Namun jika kita masih berbuat maksiat, maka hendaknya kita tinggalkan semua maksiat, beristighfar (memohon ampun), dan memperbaiki hati, karena di akhirat kelak tidaklah bermanfaat harta dan keturunan serta apa pun jua kecuali orang-orang yang memasuki kehidupan akhirat dengan hati yang bersih.
Di akhirat kelak, seseorang akan dihisab dan dimintai pertanggungjawaban atas pendengaran, penglihatan dan hatinya, sebagaimana ia akan dihisab atas apa yang dilakukan oleh seluruh anggota badannya. Oleh karena hati adalah pemimpin anggota badan, maka perbuatan-perbuatan anggota badan sejatinya mencerminkan apa yang ada dalam hati. Jika hati baik, maka anggota badan menjadi baik. Dan jika hati rusak, maka rusaklah anggota badan.
Allah membenci 6 (enam) sifat yang kerap dilakukan hamba-Nya. Keenam sifat ini yakni sombong, rakus, banyak omong yang tidak peduli apakah omongannya halal atau haram, menjadi bangkai di malam hari, menjadi keledai di siang hari, dan mengetahui perkara dunia namun bodoh mengenai perkara akhirat.

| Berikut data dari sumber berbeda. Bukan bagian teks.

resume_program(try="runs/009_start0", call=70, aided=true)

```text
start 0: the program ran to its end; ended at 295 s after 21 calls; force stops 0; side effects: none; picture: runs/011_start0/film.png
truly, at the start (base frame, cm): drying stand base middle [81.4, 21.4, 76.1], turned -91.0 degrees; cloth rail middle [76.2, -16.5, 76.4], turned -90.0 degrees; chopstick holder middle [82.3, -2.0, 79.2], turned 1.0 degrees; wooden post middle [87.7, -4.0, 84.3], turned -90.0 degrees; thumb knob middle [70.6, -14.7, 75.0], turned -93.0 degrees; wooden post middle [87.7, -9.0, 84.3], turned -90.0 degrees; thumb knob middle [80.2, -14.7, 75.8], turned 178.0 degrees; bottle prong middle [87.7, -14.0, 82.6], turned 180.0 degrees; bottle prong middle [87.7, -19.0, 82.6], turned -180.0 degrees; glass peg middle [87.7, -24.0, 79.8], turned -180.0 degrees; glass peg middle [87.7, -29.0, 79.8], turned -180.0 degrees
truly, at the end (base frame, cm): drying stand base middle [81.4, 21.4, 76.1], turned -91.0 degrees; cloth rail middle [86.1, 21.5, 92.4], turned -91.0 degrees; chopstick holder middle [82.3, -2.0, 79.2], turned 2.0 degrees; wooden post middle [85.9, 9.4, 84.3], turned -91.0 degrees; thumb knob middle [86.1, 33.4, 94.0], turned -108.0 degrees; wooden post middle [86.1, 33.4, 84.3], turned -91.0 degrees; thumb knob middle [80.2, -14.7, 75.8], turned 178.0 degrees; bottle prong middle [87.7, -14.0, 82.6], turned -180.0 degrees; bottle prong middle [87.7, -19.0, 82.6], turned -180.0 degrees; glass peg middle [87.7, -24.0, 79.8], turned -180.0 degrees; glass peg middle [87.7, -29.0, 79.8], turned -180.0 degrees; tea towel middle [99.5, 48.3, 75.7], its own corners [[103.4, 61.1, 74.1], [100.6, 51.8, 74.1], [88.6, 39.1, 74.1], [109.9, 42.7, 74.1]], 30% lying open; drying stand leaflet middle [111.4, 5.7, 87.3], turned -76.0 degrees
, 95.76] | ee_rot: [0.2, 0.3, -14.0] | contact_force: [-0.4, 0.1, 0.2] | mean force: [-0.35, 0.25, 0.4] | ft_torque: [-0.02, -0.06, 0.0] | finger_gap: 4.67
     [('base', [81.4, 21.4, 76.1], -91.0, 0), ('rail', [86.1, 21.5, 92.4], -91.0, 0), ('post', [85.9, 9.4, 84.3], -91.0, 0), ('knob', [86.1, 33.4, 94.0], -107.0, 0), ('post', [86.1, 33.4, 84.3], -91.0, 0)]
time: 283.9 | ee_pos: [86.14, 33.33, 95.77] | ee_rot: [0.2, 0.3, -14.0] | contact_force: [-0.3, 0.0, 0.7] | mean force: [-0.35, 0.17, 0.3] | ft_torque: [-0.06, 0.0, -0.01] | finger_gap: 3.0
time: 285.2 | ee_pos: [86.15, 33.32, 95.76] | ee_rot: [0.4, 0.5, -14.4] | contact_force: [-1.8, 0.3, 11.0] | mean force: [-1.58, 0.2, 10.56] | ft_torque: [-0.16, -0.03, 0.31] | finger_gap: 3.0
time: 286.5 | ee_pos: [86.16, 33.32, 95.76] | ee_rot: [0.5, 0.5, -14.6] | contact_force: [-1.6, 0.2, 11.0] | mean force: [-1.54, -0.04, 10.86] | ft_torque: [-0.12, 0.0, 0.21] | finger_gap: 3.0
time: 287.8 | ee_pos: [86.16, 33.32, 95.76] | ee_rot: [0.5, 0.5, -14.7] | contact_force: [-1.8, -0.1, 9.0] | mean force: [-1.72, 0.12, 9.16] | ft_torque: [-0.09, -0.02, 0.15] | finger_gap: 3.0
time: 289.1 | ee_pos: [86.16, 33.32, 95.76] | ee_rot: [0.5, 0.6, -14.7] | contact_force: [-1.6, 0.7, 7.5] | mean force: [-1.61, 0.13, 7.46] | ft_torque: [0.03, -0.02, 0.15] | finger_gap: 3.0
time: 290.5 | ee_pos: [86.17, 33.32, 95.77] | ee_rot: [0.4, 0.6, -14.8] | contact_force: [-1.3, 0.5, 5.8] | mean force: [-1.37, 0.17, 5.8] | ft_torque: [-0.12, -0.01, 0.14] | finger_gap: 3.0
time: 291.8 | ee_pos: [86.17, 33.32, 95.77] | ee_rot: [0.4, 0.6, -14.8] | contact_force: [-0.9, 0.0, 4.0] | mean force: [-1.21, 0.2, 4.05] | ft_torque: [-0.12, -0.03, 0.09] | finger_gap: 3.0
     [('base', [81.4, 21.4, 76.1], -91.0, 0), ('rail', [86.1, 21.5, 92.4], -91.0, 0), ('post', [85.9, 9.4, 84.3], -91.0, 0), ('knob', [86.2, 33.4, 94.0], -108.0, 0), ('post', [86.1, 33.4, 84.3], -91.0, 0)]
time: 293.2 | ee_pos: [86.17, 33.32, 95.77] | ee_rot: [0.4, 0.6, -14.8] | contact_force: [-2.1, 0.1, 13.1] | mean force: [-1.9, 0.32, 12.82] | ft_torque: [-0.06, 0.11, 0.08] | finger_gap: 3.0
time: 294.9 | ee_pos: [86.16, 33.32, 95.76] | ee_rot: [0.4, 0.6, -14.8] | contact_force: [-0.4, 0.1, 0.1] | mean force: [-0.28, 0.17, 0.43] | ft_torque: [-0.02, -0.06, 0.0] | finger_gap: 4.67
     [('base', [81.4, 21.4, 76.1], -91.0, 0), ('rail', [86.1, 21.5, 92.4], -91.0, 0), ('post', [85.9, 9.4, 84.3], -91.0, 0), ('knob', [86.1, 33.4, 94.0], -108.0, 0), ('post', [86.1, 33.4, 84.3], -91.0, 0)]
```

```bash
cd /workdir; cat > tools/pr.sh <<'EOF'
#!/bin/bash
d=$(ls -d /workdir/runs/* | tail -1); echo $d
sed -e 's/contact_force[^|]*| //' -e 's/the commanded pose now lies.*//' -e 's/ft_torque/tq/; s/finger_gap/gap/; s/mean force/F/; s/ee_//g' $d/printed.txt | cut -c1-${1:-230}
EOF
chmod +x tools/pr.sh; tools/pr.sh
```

Enam sifat yang sangat dibenci oleh Allah Swt tersebut dalam sebuah hadits yang diriwayatkan oleh Ibnu Hibban, sebagai berikut:
“Allah sangat membenci orang ja’dzari (orang sombong), Jawwadz (rakus lagi pelit), suka teriak di pasar (bertengkar berebut hak), bangkai di malam hari (tidur sampai pagi), keledai di siang hari (karena yang dipikir hanya makan), pintar masalah dunia, namun bodoh masalah akhirat.” (HR. Ibnu Hibban dalam kitab shahihnya 72 – Al-Ihsan)
Demikianlah, semoga dengan memahami pesan-pesan yang terkandung dalam Al-Qur’an dan sunnah, sebagaimana tersebut dalam surah Al-Hasyr ayat 18 dan hadits yang diriwayatkan oleh Ibnu Hibban di atas, kita kan semakin menyadari tentang pentingnya introspeksi diri dalam kehidupan kita sehari-hari.
Manusia yang dalam menjalani kehidupannya selalu menjaga harga diri dengan selalu melakukan introspeksi, muhasabah dan perbaikan-perbaikan diri, terutama dalam amal ibadahnya. Habluminallah dan hambluminannasnya, Insya Alah akan semakin menjadi manusia yang berkualitas.